Hypolipidemia is a decrease in plasma lipoprotein caused by primary (genetic) or secondary factors. It is usually asymptomatic and diagnosed incidentally on routine lipid screening. Treatment of secondary hypolipidemia involves treating underlying disorders. Treatment of primary hypolipidemia is often unnecessary, but patients with some genetic disorders require high-dose vitamin E and dietary supplementation of fats and other fat-soluble vitamins.
Hypolipidemia is defined as a total cholesterol (TC) < 120 mg/dL (< 3.1 mmol/L) or low-density lipoprotein (LDL) cholesterol < 50 mg/dL (< 1.3 mmol/L). Secondary causes are far more common than primary causes and include all of the following:
The unexpected finding of low cholesterol or low LDL cholesterol in a patient not taking a lipid-lowering drug should prompt a diagnostic evaluation, including measurements of AST, ALT, and thyroid-stimulating hormone; a negative evaluation suggests a possible primary cause.
There are 3 primary disorders in which single or multiple genetic mutations result in underproduction or increased clearance of LDL.
This autosomal recessive condition is caused by mutations in the gene for microsomal triglyceride (TG) transfer protein, a protein critical to chylomicron and very-low-density lipoprotein (VLDL) formation. Dietary fat cannot be absorbed, and lipoproteins in both metabolic pathways are virtually absent from serum; TC is typically < 45 mg/dL (< 1.16 mmol/L), TGs are < 20 mg/dL (< 0.23 mmol/L), and LDL is undetectable.

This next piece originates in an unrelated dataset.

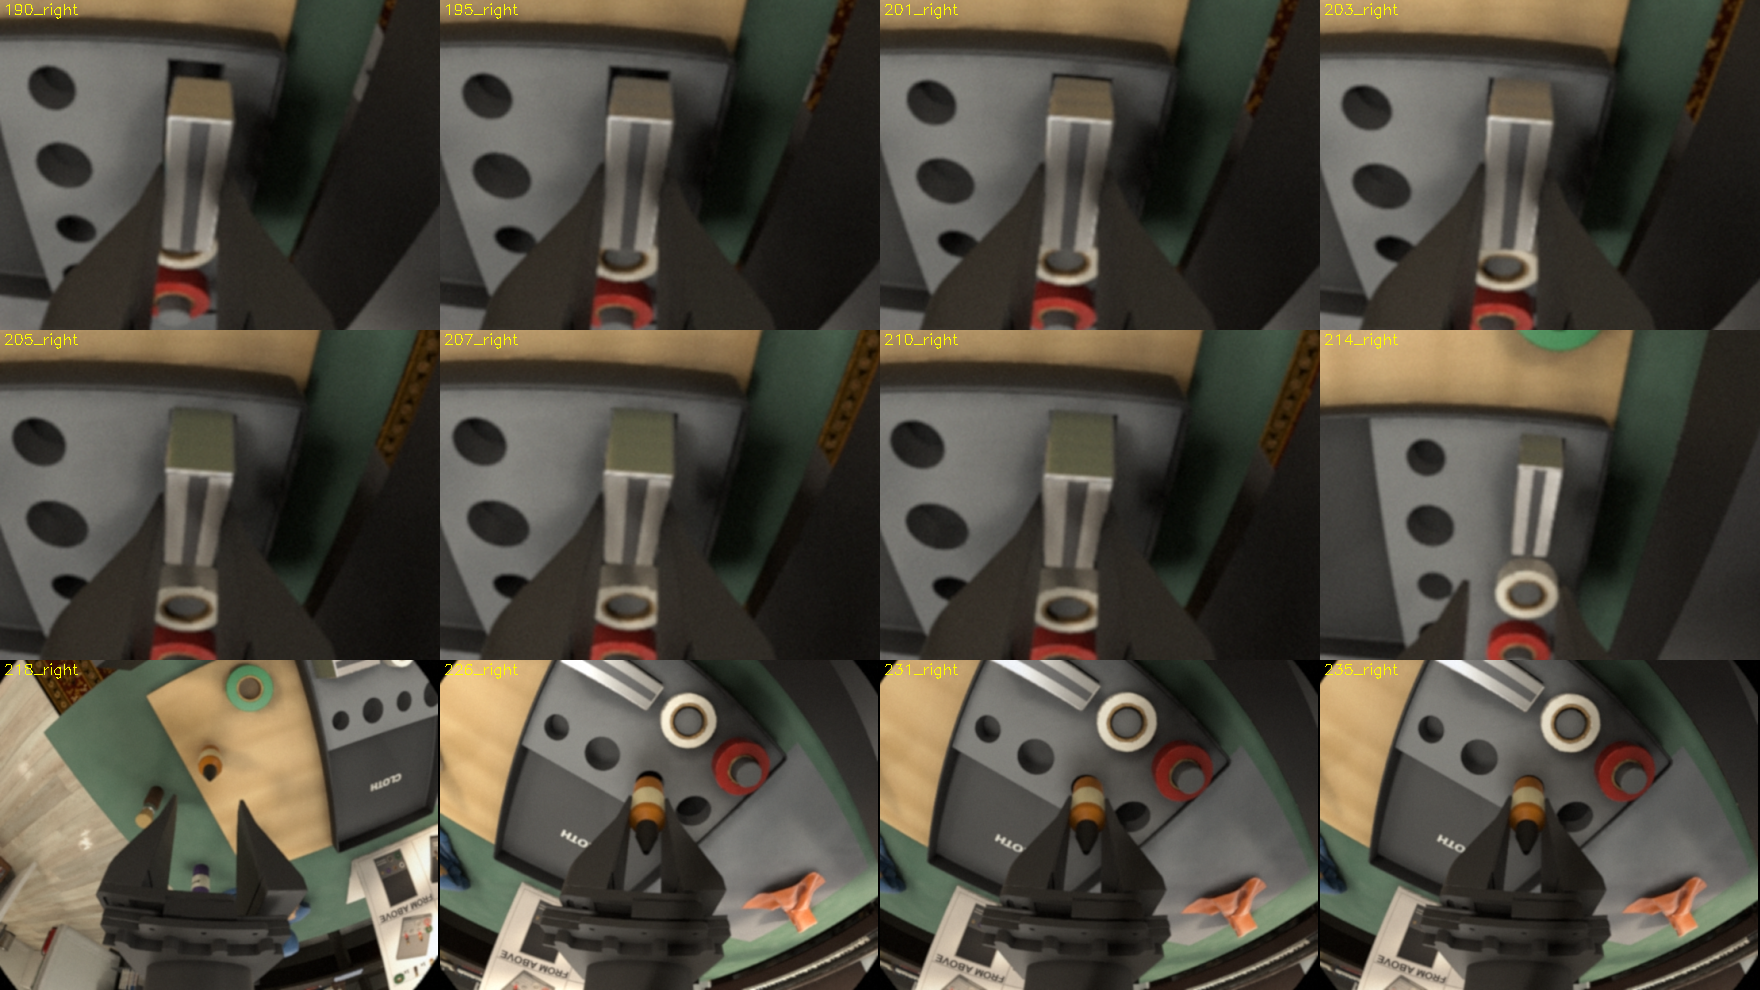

The condition is often first noticed in infants with fat malabsorption, steatorrhea, and failure to thrive. Intellectual disability may result. Because vitamin E is distributed to peripheral tissues via VLDL and LDL, most affected people eventually develop severe vitamin E deficiency. Symptoms and signs include visual changes from slow retinal degeneration, sensory neuropathy, posterior column signs, and cerebellar signs of dysmetria, ataxia, and spasticity, which can eventually lead to death. RBC acanthocytosis is a distinguishing feature on blood smear.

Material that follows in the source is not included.